Grant Shapps is due to visit Tokyo this month as the country prepares to auction off licences to develop key areas of seabed.

It will be the first visit by a senior British official since the UK joined Japan in the Comprehensive and Progressive Trans Pacific Partnership (CPTPP).

The Telegraph says British companies including BP are vying for a share of the potentially-lucrative rollout of offshore wind technologies in Japan.

They face opposition from the likes of America’s General Electric, which makes wind turbines the size of skyscrapers.

The UK is the world’s second-biggest producer of offshore wind power after China.

Valuable expertise

It has the world’s largest offshore wind farm, Hornsea 2, off the coast of Yorkshire, giving its businesses valuable expertise that diplomats and executives believe will be useful.

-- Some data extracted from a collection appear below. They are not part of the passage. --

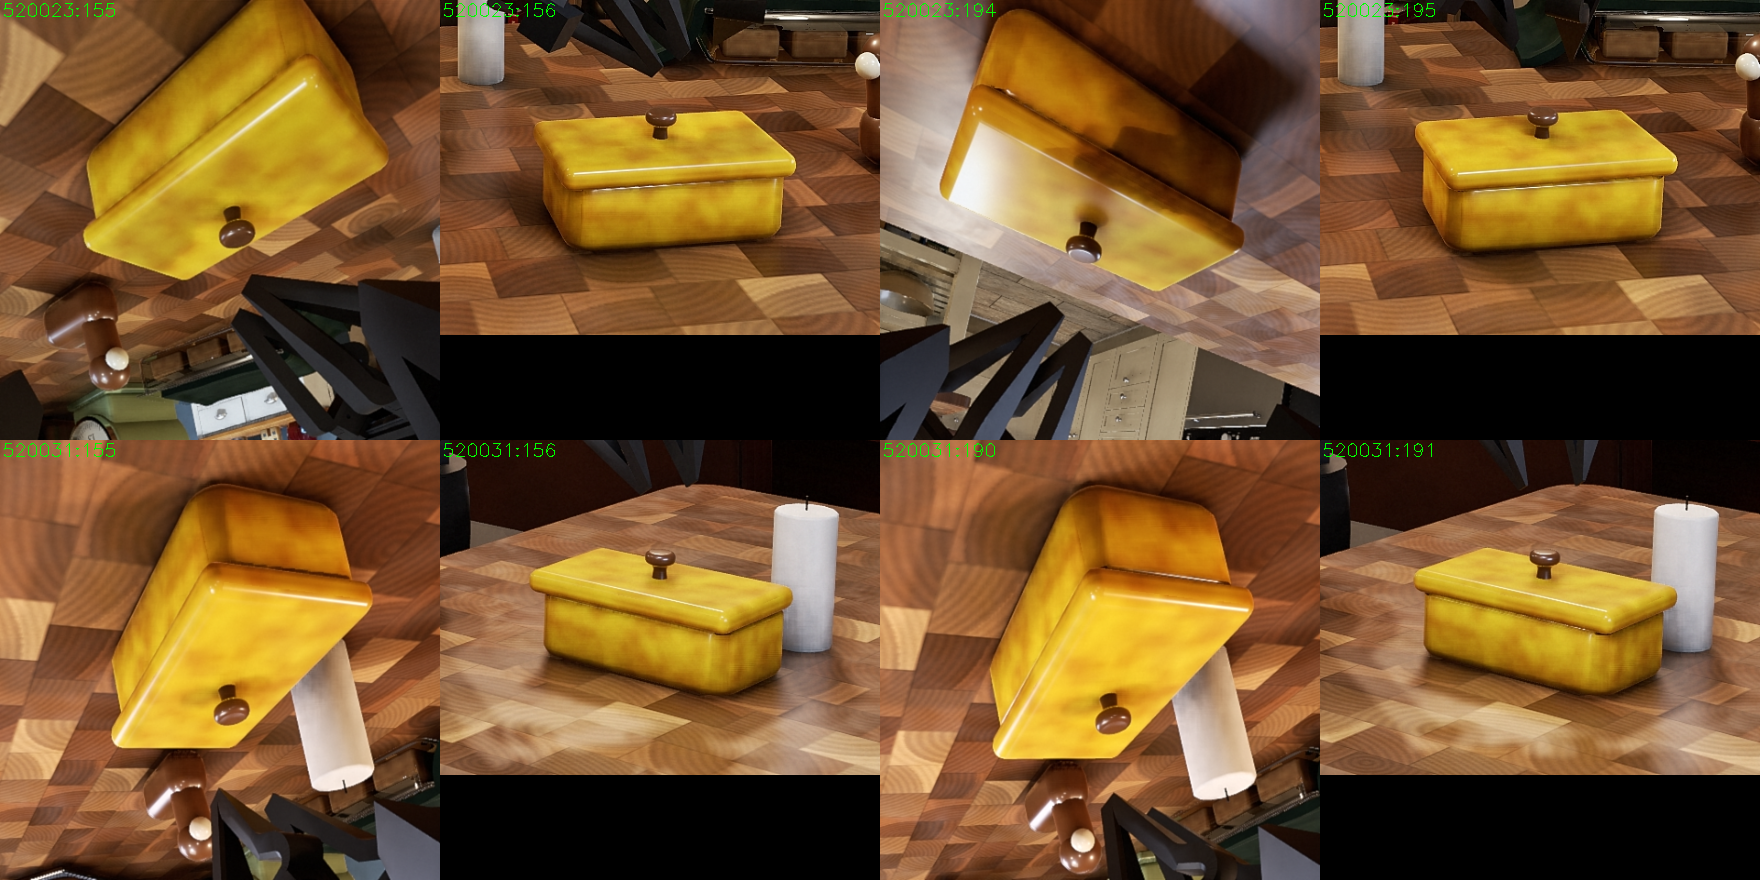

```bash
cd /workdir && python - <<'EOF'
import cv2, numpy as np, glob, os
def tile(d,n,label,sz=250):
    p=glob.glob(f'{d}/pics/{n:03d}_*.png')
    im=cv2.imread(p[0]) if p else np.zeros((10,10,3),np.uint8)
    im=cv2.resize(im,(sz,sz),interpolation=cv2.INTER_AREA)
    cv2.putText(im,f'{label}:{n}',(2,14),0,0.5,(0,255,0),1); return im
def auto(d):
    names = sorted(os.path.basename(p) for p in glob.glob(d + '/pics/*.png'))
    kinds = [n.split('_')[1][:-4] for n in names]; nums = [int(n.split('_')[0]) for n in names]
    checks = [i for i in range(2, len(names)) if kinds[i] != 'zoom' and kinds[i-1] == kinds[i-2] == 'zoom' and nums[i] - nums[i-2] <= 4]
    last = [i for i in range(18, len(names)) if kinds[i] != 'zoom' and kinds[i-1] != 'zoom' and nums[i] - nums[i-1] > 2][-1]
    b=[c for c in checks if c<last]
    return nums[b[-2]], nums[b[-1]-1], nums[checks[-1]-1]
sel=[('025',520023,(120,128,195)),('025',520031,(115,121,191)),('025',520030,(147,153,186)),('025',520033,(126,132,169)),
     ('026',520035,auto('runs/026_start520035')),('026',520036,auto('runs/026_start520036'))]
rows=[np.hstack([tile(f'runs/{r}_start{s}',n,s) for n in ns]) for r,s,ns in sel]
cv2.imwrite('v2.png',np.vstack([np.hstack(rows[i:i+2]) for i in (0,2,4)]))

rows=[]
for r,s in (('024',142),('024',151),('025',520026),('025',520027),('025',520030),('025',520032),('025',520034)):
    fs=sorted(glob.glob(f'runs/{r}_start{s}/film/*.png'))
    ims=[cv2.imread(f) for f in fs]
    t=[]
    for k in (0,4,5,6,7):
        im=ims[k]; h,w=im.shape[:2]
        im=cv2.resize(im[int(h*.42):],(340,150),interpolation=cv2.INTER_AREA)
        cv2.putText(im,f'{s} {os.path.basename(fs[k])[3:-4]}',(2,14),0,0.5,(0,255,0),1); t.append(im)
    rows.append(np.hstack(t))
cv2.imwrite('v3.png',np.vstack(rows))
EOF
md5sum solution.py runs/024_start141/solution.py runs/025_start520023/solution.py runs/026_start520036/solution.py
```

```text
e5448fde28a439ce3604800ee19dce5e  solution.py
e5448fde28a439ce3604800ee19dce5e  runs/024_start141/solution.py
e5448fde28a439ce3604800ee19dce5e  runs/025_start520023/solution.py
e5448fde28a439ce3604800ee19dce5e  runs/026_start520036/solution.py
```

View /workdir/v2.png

Japan is pinning its hopes on renewables such as wind and solar, alongside a revival of nuclear energy – put on hold in the aftermath of the 2011 Fukushima disaster – in an attempt to strengthen its energy security and reduce reliance on gas imports from countries including Russia.

The country’s first large-scale offshore wind farm only entered service in December,but the government has plans to develop many more, with a strategy targeting capacity of at least 10 gigawatts by 2030 and 30 gigawatts by 2040.

Deep coastal waters and frequent earthquakes make the environment a challenging one, meaning the majority of potential projects will need to use turbines on floating platforms – a technology being pioneered off the coast of Scotland.

Tokyo has already held one national auction of seabed licences, with all three sites won by Mitsubishi, and is holding a second due to conclude in the summer. More are expected every year.

Julia Longbottom, the UK Ambassador to Japan, told the Telegraph the shake-up was a huge export opportunity for British firms with expertise in renewable energy that could generate new jobs and investment at home.

Leader in wind energy

She added: “The UK is a leader in wind energy and has got a lot of experience to share with Japan, which is near the beginning of its decarbonisation journey.

“Wind energy is going to take off here. There is a lot of potential and we, the UK Government, are ready to support companies that are interested.

“In terms of the invasion of Ukraine and the energy crisis, our view is that this is a prompt for us all to invest much more in renewables to increase our energy self-sufficiency.

“That's the message we are giving to our Japanese friends...and we would encourage the Japanese government to be looking harder and faster at increasing renewables.”